Kolkowitz and de Leon met as Ph.D. students at Harvard University, and have been in touch frequently since then. Their research collaboration arose early in the COVID-19 pandemic, when laboratory research slowed, but long-distance collaboration became more attractive as most interactions took place over Zoom, said de Leon.
Jared Rovny, the study’s lead author and a postdoctoral research associate in de Leon’s group, led both the theoretical and experimental work on the new method. Contributions by Kolkowitz and his team were critical to designing the experiments and understanding the data, said de Leon. The paper’s coauthors also included Ahmed Abdalla and Laura Futamura, who conducted summer research with de Leon’s team in 2021 and 2022, respectively, as interns in the Quantum Undergraduate Research at IBM and Princeton (QURIP) program, which de Leon cofounded in 2019.

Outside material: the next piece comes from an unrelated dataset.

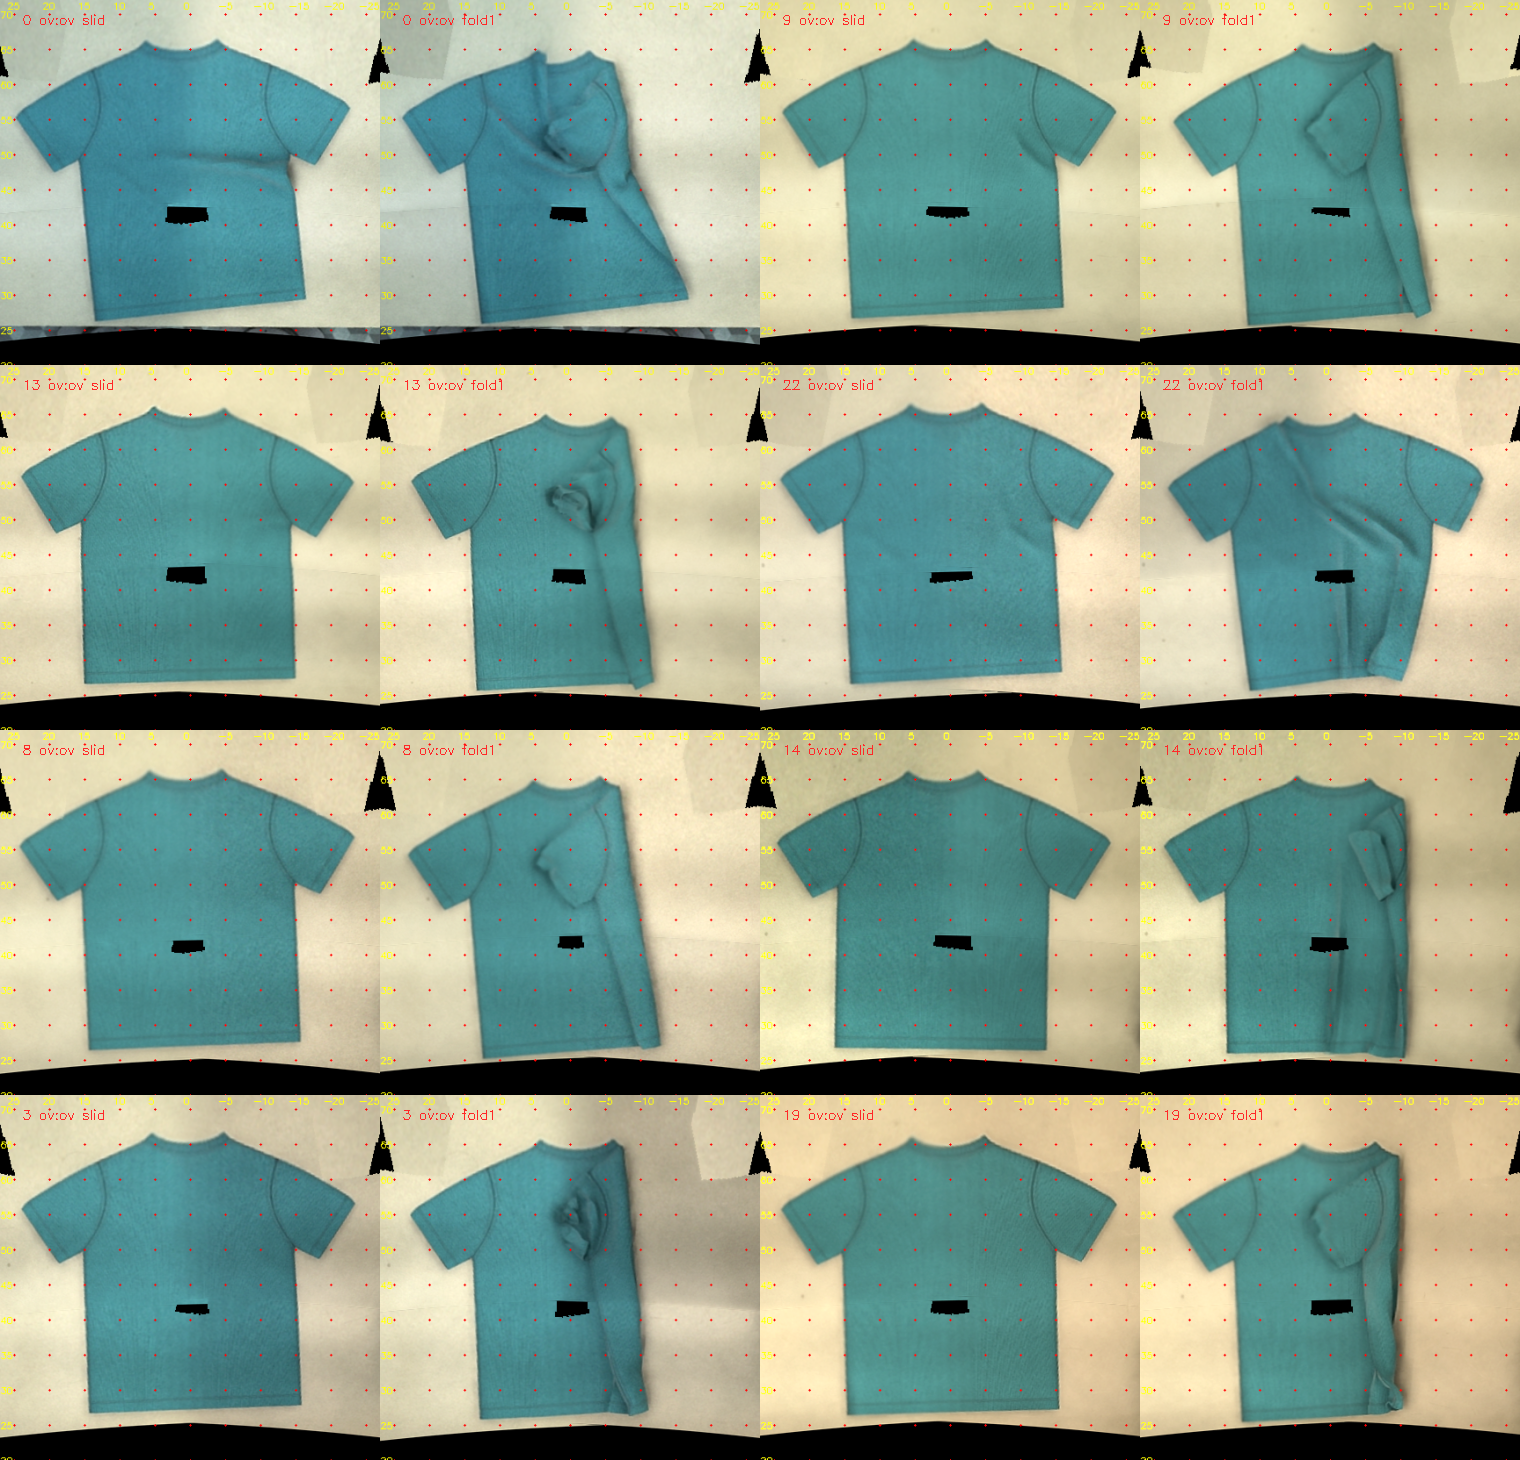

The article, Nanoscale covariance magnetometry with diamond quantum sensors, was published online Dec. 22 in Science. Other coauthors were Zhiyang Yuan, a Ph.D. student at Princeton; Mattias Fitzpatrick, who earned a Ph.D. at Princeton in 2019 and was a postdoctoral research fellow in de Leon’s group (now an assistant professor at Dartmouth’s Thayer School of Engineering); and Carter Fox and Matthew Carl Cambria of the University of Wisconsin–Madison. Support for the research was provided in part by the U.S. National Science Foundation, the U.S. Department of Energy, the Princeton Catalysis Initiative and the Princeton Quantum Initiative.
The University of Wisconsin–Madison’s Department of Physics contributed to this article.